2 words of warning on your plant choices. nothing will grow under a Rhodi ( it basically poisons the ground for other plants) and choose a stool forming Bamboo, not one that spreads underground, Words like "stoloniferous" give the clue as to what is OK. Otherwise ask at the garden centre.

Sounds great so far.

Reviving an old slightly tired garden

Posted: 25/09/2014 at 14:19

In a garden of this size I would try not to go for a planting scheme which appears"busy" to the eye. Some simple guidelines:-

Have a few, say 3 or 4  very eye catching trees/shrubs in key positions. Some height in the garden is good.

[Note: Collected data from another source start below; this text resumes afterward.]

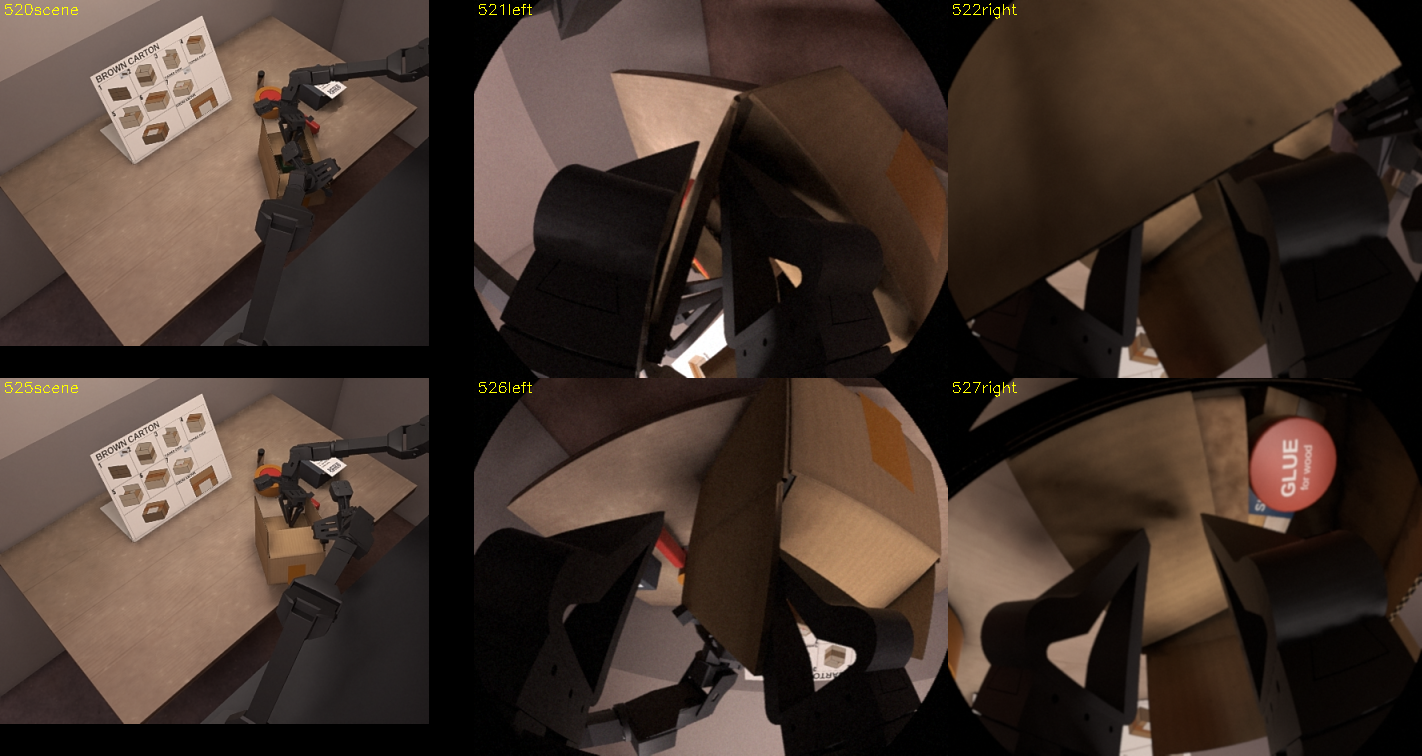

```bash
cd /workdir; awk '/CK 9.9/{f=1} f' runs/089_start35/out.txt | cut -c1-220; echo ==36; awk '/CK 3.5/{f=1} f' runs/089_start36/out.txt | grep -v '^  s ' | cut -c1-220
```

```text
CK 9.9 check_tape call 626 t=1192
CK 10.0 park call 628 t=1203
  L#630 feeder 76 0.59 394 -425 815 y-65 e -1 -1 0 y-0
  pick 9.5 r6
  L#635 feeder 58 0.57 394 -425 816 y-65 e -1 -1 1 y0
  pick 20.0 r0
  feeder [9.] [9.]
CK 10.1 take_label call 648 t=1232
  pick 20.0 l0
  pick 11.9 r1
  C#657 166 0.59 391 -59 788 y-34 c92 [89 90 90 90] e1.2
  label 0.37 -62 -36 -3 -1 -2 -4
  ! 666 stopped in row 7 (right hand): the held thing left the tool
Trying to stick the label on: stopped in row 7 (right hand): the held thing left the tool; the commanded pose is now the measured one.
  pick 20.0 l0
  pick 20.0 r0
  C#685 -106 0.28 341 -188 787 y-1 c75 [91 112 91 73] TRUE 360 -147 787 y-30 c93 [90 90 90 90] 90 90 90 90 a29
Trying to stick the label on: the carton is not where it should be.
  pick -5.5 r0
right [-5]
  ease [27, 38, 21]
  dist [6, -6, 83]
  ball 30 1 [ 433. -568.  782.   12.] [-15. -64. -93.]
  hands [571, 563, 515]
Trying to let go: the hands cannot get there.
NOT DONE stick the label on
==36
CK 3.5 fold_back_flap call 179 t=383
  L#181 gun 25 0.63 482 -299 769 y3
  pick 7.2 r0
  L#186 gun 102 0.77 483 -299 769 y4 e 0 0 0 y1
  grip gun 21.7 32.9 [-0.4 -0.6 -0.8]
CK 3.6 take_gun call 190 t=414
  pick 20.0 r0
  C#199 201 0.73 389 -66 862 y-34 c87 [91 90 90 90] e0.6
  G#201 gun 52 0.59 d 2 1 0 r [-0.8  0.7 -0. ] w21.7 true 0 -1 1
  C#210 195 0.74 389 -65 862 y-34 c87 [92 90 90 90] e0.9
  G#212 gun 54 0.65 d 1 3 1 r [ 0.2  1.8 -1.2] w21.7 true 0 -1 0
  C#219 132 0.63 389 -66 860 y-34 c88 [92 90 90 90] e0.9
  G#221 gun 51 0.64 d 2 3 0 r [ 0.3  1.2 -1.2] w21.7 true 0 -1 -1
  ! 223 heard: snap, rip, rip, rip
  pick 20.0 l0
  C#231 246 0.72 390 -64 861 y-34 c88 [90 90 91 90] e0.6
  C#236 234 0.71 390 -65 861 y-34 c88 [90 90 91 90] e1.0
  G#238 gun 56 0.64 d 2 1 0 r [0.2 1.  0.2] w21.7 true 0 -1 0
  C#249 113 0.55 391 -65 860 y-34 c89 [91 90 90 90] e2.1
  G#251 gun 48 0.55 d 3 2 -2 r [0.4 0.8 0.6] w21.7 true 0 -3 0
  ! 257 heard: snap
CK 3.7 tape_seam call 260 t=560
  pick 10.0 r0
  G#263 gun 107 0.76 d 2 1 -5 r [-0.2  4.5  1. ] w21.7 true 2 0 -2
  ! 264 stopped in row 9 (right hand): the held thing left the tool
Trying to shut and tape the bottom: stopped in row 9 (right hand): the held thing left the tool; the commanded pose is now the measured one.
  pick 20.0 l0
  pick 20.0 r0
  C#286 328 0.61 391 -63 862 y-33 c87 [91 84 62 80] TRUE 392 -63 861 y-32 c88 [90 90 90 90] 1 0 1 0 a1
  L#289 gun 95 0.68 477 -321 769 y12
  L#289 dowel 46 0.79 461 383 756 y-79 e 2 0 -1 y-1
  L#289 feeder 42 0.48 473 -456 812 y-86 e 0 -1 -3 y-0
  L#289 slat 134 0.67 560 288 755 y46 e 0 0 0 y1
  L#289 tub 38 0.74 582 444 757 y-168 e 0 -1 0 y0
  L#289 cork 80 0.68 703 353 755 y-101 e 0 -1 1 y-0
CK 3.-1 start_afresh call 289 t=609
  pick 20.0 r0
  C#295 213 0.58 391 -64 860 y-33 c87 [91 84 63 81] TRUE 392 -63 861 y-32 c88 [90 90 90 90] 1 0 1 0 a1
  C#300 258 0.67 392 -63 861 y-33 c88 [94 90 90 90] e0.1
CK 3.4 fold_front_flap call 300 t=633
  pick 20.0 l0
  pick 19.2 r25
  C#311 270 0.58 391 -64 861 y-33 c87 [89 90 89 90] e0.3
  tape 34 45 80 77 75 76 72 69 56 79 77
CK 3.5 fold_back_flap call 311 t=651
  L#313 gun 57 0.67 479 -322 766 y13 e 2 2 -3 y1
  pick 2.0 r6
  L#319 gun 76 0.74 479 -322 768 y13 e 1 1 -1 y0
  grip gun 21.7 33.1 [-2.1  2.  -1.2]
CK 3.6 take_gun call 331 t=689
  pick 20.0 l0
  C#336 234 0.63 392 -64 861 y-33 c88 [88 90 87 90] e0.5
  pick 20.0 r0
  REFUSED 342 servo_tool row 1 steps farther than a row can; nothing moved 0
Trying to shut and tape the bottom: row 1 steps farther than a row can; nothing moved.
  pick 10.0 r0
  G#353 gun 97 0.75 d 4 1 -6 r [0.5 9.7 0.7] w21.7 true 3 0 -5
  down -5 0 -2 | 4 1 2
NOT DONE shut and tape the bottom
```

Think about the eventual size before you plant, especially if you need to get behind them when bigger.

Colour themes of pinks with mauves and white i.e. the "cool" colours; or the "hot" colours of yellow, reds, oranges are good. However blue always looks good with yellow and I am a sucker for orange and mauve. So think colour combinations, that generally compliment each other.

Plant in drifts of a single flower.Odd numbers of 3, 5, 7s. Planting randomly in a dotty pattern rarely works.Let drifts "bleed" into one another to get the transition from one to another. Colour "rythmn" works i.e repeat a colour from time to time, without spacing them exact distances apart. Think how nature works.

Think seasonally. Underplant with Spring bulbs now to get a flying start next year ( wait to November for tulips) How about groups of alliums?

Then think of you summer stars, followed by autumn colour.

Your patio/decking gives you the opportunity of adding some stunning planters,with bulbs and annuals, and winter effects.

Finally have a look at other gardens to give you some ideas.

As I can't see a greenhouse I am assuming you won't be propagating a lot yourself. This gives you the opportunity to go to the garden centres to see what looks good with what, and a what times, seek advice, and buy instant results.

Bash on...

Reviving an old slightly tired garden

Posted: 24/09/2014 at 12:51

Hi, what are the basic dimensions of your plot?

Reviving an old slightly tired garden

Posted: 24/09/2014 at 07:11

Great job and congratulations on developing a space you and your family are going to have much enjoyment in. As you complete your basic structures it is probably time to start to think about the soft landscaping. Late summer/early autumn is a good time to plant the trees and shrubs you may have in mind.

It's your garden and you must make your own choices in this too. All gardeners learn as they go and constantly change things. Just a couple of comments from someone who has made plenty of changes over the years .

I am not sure if you are asking for advice at this stage. However on the assumption that you wouldn't be here if you weren't beginning to think about starting planting here goes.

 I think you said earlier "less is more" and I would be careful not to over design or overload your planting plan. Second I would think about how wide should be your borders and third I would suggest your largely rectilinear shapes need a few curves in the soft landscaping shapes. Sweeping is better than fiddly.


Posted: 23/09/2014 at 17:10

Hi Matty, welcome home.

Home from Mystery tour which involved short ferry ride at Mudeford, wonderful fish lunch at the Beach House and a walk along Hengistbury Head. Tea and tea bread there, noddy train back to the ferry and home via GC, where the prices are so high we collected our coats and left. 

Hortisoc meeting/talk tonight on the Flora and Fauna of the New Forest, something I would love to know more about.We take for granted the loveliness of where we live to the extent that we sometimes skate along the surface and rarely look closely at where we are.


Posted: 23/09/2014 at 08:56

When I was a child my Father's firm went on a mystery tour each year. Turned out to be a pub crawl  to the same pubs every time!!